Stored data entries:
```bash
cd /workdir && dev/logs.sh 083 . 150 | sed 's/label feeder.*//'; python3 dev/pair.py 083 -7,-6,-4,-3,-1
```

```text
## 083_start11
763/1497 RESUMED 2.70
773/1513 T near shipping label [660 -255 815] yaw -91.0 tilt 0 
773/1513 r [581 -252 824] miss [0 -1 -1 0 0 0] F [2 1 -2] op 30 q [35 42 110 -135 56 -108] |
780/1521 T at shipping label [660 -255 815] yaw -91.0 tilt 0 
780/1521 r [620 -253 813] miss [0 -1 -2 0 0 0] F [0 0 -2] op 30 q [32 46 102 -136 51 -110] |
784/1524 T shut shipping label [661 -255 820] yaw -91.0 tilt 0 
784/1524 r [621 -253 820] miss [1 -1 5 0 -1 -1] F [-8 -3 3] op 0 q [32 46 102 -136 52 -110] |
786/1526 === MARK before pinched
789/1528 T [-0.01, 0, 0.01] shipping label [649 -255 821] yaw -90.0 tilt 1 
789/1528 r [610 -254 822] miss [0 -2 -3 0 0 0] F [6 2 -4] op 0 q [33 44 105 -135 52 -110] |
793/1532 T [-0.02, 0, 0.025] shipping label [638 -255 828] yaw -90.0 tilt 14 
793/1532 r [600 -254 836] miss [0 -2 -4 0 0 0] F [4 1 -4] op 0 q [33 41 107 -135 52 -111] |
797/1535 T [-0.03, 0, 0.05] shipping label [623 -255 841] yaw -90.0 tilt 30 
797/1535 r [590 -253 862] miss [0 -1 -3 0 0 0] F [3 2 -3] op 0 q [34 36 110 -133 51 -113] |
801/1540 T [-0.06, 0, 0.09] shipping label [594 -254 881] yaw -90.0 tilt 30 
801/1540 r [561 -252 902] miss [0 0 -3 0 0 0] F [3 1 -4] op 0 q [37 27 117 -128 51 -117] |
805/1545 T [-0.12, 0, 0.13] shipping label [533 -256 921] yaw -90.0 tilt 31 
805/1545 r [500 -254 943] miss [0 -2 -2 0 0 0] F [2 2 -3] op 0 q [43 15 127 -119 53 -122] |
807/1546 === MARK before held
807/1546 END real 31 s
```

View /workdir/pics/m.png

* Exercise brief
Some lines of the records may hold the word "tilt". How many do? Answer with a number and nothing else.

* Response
8